Valerio Cataldi, Giuseppe Giulietti, Roberto Reale pongono l’attenzione sul rapporto tra fonti, testo e contesto e così facendo ci spiegano come le esagerazioni, le faziosità precostituite, le descrizioni stereotipate su certi fenomeni che sono drammi globali nel nostro tempo, ingenerino, paure, odi, razzismo: dalle “invasioni” alle “ondate” e agli esodi dei migranti in fuga da fame e guerre, alle “epidemie” d’importazione.
Hanno ragione Reale e Cataldi, citati da Giulietti: c’è da porre alla professione giornalistica ma anche all’impresa dei media (intesa nel senso più ampio) la necessità di superare la “progressiva rottura del rapporto tra fatti e parole” per una rinnovata adesione a una linea di informazione rigorosa dove fatto e parole vanno insieme e danno vita alla formazione di libere opinioni. Le Carte non mancano: Carta dei doveri del Giornalista, Carta di Treviso (Minori), Carta dei diritti e dei doveri del giornalista Radiotelevisivo del servizio pubblico, Carta di Roma (per l’informazione sui rifugiati, richiedenti asilo, migranti e vittime della tratta). Forse si può anche pensare a un testo unificato perché diventi patrimonio diffuso della categoria dei giornalisti e sia proposto all’adesione delle imprese dei media, che debbono ricordare sempre la particolare natura dell’attività imprenditoriale nel campo, separando conflitti di interesse e contribuendo alla loro credibilità.
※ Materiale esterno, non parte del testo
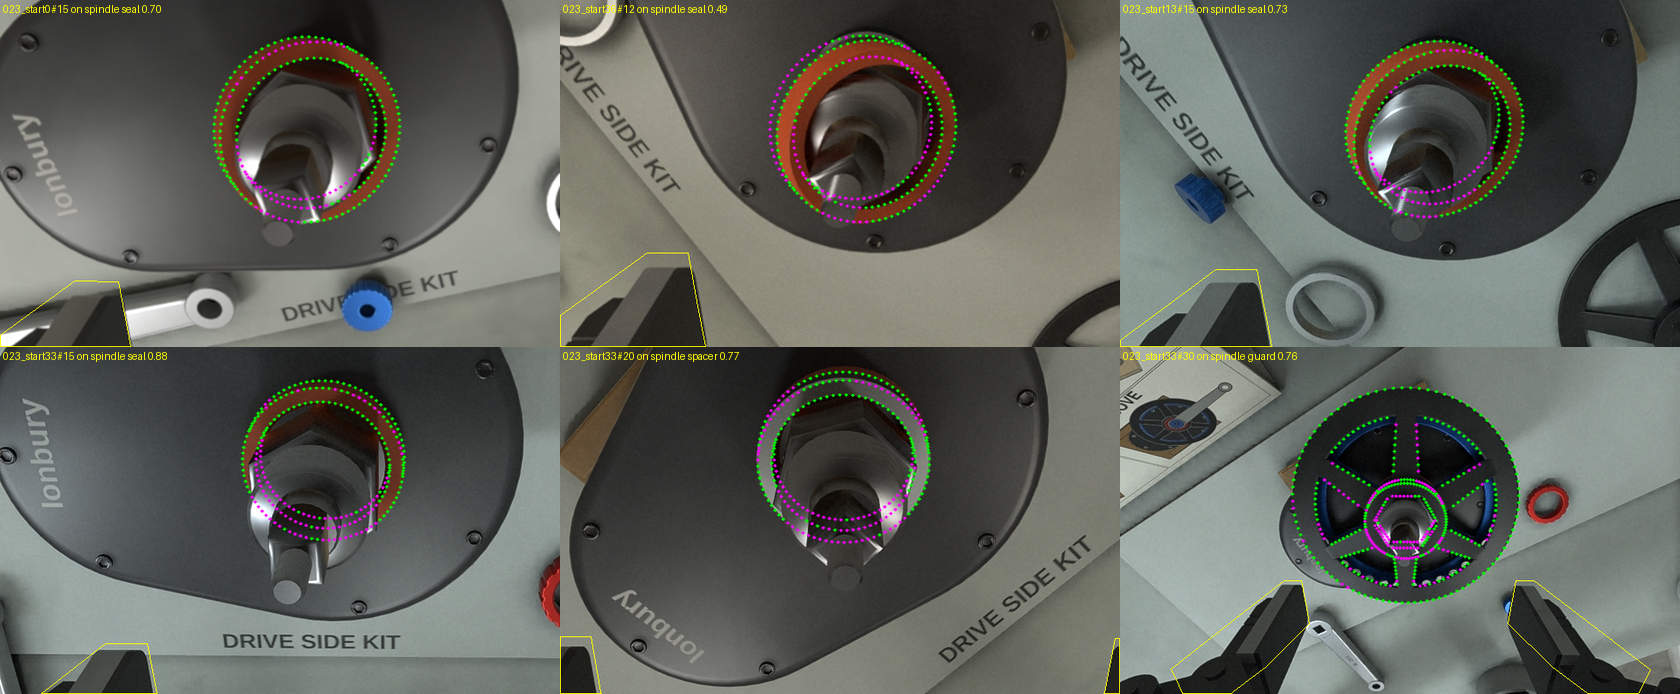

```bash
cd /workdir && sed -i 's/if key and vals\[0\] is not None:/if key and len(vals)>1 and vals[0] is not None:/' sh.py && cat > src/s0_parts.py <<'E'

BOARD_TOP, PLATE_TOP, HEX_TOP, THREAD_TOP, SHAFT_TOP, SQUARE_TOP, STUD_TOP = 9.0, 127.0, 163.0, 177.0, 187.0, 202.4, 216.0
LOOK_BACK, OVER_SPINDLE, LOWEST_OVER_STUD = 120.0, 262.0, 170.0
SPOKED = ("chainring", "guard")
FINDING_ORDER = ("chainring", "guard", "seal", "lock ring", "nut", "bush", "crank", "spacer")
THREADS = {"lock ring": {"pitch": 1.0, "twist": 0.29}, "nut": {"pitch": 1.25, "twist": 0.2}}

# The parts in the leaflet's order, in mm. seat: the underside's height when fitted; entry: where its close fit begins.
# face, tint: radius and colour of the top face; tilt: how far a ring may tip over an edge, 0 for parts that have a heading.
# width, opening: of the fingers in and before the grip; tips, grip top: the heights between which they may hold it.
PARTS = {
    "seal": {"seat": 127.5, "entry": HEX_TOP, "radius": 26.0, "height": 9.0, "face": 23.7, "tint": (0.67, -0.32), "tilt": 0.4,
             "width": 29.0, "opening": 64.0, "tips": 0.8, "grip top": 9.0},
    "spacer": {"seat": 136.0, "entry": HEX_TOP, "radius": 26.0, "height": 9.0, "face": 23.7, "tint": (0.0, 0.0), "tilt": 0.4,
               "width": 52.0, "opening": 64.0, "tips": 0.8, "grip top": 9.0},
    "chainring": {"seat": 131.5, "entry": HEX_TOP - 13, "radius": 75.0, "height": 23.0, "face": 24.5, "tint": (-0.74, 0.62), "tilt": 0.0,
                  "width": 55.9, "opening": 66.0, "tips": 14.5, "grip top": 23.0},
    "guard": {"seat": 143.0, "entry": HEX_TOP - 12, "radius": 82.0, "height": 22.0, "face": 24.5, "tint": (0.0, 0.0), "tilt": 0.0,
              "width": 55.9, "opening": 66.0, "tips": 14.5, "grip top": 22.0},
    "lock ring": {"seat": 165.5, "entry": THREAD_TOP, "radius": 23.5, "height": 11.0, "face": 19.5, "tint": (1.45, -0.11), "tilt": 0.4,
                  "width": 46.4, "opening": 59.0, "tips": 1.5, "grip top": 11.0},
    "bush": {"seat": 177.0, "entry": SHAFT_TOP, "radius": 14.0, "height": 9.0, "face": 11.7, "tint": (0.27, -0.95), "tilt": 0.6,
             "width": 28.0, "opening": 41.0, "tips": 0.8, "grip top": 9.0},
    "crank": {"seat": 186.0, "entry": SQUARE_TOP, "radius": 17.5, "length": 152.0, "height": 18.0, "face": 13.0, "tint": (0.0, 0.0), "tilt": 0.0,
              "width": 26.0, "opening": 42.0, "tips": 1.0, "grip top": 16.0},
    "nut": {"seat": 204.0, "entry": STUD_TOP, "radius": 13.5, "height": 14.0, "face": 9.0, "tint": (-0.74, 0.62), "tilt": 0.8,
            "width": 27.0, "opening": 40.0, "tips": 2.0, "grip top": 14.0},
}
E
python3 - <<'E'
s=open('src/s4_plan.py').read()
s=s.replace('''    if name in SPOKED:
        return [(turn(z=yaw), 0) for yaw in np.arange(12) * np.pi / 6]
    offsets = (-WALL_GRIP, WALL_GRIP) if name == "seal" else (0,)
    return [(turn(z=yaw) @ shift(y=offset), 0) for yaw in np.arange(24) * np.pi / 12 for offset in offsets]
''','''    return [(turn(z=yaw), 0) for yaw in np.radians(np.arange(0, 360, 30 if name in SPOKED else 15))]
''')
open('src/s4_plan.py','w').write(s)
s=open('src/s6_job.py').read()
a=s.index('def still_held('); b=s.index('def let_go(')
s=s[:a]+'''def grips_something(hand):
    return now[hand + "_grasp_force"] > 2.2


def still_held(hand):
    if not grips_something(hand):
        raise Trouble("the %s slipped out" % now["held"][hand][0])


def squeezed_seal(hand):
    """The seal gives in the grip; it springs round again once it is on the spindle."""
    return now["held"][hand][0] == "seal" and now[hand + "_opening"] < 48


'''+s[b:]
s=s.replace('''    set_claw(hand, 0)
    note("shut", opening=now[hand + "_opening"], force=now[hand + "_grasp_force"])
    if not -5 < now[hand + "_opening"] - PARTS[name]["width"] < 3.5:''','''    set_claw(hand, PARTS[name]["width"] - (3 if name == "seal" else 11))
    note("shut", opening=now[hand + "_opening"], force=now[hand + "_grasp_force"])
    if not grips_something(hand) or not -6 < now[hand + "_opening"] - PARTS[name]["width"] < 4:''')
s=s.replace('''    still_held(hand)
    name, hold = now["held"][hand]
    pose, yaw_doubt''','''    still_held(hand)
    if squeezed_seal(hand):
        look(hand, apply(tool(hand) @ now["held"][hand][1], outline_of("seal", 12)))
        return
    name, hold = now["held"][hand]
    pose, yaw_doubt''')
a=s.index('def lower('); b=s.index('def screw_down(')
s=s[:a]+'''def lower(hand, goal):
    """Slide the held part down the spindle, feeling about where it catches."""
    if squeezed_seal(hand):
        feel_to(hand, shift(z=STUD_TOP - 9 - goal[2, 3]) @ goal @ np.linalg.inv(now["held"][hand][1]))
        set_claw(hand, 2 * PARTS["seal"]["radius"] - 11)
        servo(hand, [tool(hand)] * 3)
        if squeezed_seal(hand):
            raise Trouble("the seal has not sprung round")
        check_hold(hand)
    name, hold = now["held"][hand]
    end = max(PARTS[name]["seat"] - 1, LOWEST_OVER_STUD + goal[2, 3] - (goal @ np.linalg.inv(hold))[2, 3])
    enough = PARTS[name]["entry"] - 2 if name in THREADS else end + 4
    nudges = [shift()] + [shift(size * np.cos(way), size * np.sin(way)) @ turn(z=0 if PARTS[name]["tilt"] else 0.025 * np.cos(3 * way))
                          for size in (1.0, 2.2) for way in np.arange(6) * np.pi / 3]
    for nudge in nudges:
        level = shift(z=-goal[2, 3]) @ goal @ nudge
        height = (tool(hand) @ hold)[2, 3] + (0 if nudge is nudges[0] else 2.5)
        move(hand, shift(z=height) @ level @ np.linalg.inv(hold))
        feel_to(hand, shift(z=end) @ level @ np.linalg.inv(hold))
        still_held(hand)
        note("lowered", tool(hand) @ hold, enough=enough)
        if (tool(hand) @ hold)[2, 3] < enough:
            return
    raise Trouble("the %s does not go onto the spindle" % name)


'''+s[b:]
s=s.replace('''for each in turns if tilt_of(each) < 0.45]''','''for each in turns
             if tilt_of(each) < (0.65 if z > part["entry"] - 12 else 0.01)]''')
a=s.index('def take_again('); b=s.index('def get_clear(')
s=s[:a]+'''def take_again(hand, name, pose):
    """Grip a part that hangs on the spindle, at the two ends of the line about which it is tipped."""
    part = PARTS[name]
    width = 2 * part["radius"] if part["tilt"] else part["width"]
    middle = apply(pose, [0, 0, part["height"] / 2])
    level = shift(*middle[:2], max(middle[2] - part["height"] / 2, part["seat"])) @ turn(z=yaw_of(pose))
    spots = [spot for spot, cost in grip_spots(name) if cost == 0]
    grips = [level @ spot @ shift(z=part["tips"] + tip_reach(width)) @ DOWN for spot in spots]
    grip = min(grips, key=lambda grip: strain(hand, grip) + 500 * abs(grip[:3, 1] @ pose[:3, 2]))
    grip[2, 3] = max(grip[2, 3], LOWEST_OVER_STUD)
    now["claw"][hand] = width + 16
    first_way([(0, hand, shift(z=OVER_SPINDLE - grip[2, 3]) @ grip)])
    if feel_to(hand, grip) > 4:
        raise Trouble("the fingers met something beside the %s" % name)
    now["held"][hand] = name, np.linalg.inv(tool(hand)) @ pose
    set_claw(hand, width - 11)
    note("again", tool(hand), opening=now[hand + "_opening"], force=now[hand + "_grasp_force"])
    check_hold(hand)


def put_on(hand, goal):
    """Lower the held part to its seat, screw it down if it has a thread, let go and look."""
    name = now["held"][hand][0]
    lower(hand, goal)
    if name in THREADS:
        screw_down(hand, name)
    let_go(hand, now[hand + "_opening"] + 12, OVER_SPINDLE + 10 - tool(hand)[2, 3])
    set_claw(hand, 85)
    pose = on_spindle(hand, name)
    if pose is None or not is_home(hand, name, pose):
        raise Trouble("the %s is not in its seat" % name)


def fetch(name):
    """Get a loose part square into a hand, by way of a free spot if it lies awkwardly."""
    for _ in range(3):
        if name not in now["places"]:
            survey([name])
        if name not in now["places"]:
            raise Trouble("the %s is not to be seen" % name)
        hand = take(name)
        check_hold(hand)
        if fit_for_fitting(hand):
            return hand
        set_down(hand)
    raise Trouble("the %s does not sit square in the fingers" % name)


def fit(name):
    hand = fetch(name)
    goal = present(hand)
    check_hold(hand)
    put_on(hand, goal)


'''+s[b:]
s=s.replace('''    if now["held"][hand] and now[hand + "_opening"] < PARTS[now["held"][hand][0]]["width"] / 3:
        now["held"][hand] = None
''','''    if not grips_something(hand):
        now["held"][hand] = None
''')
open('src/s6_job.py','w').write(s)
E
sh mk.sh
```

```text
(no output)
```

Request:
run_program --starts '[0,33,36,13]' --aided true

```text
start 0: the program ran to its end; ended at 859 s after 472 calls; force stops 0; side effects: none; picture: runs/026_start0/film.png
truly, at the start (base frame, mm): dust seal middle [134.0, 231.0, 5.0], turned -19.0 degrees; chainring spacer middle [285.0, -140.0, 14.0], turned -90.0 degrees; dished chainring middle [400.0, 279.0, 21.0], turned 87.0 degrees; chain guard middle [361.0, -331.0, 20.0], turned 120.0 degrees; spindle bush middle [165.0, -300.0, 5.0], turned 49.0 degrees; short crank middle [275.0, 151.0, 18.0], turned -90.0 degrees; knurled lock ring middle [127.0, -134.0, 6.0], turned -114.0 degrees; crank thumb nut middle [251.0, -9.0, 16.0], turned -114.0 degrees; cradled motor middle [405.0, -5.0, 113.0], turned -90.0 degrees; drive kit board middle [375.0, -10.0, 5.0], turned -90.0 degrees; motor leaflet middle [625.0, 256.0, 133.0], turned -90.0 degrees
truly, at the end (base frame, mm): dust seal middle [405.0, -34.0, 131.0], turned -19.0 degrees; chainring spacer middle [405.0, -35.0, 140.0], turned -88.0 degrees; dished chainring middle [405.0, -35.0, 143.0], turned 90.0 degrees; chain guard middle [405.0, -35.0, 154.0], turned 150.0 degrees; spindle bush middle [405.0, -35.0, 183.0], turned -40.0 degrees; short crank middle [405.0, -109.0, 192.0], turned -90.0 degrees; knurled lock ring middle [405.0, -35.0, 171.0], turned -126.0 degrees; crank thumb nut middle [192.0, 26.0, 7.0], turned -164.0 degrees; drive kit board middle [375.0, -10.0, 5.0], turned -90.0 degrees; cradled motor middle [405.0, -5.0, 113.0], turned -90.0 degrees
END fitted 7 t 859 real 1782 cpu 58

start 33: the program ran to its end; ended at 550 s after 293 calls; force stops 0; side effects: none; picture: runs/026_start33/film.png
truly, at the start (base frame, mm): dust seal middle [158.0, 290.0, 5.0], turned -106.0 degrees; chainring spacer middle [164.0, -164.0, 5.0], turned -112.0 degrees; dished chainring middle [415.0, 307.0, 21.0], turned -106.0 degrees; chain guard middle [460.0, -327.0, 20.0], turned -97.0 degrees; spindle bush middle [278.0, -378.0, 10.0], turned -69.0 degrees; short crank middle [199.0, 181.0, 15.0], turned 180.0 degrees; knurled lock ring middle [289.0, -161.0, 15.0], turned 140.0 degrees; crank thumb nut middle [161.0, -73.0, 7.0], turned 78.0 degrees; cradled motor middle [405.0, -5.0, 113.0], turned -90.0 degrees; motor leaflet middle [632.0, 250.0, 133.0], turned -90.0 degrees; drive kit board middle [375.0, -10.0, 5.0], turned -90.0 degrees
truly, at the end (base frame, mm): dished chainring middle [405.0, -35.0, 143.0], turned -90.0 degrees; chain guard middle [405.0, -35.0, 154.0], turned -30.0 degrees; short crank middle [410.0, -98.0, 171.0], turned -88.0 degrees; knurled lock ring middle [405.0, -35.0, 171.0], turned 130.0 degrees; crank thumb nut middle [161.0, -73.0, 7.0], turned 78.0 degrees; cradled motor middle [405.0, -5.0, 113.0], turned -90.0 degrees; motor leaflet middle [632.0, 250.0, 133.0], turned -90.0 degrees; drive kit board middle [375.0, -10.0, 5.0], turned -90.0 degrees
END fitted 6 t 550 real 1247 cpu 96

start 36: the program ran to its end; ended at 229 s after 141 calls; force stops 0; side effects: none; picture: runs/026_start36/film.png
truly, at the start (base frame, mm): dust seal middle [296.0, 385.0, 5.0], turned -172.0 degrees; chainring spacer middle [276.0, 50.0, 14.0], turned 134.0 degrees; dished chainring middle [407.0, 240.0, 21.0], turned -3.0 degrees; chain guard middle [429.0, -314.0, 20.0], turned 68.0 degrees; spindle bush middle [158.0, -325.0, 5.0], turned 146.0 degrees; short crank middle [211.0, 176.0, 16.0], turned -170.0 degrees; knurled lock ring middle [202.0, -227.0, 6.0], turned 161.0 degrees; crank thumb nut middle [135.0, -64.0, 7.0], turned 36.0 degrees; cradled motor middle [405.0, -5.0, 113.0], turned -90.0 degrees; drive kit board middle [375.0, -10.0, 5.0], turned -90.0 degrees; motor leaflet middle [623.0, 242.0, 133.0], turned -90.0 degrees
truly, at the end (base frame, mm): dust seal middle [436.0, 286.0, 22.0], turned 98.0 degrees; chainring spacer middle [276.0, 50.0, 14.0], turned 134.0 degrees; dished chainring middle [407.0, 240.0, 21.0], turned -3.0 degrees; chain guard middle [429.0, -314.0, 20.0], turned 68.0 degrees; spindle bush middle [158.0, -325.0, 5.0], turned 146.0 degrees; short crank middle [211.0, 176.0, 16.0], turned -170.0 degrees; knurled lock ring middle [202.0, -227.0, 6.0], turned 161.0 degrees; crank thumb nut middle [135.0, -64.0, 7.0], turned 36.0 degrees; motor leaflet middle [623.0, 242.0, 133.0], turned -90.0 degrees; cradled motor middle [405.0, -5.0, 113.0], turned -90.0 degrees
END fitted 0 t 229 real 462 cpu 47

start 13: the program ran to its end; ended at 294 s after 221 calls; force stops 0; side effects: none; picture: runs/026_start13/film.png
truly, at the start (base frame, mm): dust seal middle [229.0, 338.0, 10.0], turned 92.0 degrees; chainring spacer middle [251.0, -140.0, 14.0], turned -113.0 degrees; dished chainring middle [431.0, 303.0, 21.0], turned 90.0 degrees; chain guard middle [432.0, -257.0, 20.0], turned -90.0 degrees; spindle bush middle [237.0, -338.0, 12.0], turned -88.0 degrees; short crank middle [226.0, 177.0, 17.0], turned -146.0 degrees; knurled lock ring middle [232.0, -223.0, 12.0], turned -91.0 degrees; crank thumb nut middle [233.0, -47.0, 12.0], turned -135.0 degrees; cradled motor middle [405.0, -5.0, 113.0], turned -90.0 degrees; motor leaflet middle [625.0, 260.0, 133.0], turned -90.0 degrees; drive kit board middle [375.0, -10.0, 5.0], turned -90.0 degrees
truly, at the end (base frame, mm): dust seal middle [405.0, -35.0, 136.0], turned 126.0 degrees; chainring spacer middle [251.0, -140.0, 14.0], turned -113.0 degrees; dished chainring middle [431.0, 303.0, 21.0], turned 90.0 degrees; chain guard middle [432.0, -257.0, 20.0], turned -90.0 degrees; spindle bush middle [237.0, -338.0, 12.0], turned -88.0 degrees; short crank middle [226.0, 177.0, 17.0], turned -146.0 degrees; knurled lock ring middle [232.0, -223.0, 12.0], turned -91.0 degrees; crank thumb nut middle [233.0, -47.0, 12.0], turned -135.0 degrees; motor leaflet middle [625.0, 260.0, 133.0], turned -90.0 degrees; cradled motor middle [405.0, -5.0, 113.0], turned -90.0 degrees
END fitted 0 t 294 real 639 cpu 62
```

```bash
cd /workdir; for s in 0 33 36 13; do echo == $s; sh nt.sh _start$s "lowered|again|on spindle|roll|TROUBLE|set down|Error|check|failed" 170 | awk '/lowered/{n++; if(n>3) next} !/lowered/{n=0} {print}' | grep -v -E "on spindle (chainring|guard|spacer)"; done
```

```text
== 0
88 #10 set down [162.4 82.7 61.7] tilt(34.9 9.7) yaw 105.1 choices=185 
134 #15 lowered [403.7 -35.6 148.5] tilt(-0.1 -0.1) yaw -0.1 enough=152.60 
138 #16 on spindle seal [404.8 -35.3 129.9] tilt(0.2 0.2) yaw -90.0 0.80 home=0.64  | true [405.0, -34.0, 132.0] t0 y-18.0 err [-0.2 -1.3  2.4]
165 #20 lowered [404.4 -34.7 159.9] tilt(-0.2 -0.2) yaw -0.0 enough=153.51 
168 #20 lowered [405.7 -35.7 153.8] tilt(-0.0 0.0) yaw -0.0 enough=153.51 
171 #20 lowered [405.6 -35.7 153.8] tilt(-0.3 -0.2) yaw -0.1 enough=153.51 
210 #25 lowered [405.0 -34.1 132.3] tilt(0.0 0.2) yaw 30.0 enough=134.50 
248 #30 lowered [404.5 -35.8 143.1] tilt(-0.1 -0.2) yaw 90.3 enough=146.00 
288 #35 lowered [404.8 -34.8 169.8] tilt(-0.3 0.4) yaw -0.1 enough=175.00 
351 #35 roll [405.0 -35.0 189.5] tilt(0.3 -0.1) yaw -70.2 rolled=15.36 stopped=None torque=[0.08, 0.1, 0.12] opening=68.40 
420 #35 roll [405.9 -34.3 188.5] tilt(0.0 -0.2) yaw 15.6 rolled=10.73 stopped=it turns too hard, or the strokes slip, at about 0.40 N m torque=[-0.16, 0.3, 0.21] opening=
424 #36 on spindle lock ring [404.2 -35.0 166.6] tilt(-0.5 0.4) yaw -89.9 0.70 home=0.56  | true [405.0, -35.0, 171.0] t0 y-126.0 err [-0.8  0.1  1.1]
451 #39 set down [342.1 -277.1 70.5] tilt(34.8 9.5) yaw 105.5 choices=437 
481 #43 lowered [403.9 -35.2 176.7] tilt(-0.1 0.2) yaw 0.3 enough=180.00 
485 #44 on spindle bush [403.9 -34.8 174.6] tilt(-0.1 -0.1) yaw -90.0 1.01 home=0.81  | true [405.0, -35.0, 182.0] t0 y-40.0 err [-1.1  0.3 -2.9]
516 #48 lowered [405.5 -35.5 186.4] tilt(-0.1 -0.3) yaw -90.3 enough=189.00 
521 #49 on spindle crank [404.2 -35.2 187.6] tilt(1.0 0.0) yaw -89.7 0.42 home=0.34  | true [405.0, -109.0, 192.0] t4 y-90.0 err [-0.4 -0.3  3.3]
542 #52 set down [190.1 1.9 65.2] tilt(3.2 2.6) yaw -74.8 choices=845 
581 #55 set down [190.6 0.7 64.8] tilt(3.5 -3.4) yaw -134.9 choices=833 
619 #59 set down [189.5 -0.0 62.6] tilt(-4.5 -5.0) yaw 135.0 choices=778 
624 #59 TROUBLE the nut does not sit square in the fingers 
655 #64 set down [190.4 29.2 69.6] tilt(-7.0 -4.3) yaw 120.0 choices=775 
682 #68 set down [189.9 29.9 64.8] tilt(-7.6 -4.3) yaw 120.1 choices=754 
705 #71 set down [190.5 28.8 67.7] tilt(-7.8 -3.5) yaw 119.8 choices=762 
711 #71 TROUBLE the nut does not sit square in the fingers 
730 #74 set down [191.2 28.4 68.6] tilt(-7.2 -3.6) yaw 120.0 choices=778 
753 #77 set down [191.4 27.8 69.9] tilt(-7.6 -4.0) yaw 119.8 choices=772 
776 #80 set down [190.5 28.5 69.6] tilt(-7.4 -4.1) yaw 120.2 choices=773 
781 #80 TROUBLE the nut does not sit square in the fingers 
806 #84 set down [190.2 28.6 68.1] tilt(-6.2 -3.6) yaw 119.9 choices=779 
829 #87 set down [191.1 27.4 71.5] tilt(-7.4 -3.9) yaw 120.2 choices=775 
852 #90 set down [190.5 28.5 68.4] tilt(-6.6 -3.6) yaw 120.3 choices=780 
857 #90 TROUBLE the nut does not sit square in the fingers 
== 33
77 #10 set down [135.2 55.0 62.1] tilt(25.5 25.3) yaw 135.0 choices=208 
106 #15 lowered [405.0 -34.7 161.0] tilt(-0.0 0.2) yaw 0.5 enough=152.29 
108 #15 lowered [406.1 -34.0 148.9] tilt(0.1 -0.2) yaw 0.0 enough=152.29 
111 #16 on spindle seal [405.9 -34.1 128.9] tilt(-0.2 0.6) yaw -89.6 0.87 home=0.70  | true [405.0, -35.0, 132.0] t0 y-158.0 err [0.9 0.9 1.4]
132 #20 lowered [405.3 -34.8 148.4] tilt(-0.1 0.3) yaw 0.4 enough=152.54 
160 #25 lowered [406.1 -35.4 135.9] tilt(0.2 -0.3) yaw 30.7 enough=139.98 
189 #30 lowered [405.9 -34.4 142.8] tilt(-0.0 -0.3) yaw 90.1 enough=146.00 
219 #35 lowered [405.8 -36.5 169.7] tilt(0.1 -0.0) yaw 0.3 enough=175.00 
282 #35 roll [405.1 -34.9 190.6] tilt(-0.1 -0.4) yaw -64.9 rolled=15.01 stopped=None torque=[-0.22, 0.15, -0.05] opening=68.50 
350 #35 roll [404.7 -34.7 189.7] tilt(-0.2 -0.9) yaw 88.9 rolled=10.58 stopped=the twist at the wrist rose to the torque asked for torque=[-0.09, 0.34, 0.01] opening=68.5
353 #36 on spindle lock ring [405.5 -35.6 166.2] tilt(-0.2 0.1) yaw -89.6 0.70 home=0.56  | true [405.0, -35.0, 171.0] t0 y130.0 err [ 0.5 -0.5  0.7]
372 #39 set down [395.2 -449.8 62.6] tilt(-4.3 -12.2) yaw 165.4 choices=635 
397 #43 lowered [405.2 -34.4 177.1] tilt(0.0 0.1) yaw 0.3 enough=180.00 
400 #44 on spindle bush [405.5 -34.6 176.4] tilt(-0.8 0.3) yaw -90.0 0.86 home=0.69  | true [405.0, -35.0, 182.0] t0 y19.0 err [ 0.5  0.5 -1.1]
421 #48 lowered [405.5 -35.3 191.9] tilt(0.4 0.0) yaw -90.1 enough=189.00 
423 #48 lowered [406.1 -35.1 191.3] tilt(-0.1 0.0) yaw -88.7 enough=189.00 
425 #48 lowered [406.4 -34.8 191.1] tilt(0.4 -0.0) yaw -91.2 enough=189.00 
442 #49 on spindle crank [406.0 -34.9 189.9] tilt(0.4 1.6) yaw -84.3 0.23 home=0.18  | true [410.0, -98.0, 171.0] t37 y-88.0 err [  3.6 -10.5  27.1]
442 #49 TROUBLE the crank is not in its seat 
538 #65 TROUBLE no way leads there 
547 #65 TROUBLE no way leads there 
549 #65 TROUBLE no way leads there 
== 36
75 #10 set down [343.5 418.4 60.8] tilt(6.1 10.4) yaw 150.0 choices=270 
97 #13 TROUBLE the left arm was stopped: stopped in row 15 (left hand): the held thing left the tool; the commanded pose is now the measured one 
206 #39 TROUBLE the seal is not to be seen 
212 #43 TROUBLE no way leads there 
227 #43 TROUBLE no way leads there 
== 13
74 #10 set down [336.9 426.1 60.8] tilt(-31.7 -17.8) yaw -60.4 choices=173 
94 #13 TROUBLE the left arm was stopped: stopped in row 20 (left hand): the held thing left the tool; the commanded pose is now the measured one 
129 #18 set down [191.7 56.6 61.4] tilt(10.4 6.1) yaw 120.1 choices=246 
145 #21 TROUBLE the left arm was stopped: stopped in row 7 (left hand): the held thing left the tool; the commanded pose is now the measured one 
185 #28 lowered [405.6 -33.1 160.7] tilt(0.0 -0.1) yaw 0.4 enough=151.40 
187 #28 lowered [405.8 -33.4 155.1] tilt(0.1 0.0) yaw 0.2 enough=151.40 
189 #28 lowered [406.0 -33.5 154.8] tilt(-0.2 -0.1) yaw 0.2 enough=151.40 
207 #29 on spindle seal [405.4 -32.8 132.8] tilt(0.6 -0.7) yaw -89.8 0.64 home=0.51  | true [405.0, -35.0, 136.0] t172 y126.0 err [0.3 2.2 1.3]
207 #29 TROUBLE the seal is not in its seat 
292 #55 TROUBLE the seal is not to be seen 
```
L’affermazione dei diritti di cittadinanza è stella polare per il giornalismo etico libero, in tutto il mondo. Su questi diritti – ripete incessantemente il nostro Capo dello Stato, Sergio Mattarella, che sta segnando un magistero istituzionale in questo senso – si può e si deve fondare” il grande spazio europeo di libertà, sicurezza e giustizia”.
Davanti alle emergenze dei milioni di uomini, donne, bambini in fuga da guerre, persecuzioni e fame non si può che rispondere con l’esercizio dei doveri etici della professione, dalla severa proposizione dei fatti con documenti e parole fedeli e linguaggio rigoroso”. Non tutto è da buttare. Non partiamo da zero. Partiamo dalla cultura, dalla conoscenza e facciamo tesoro degli esempi.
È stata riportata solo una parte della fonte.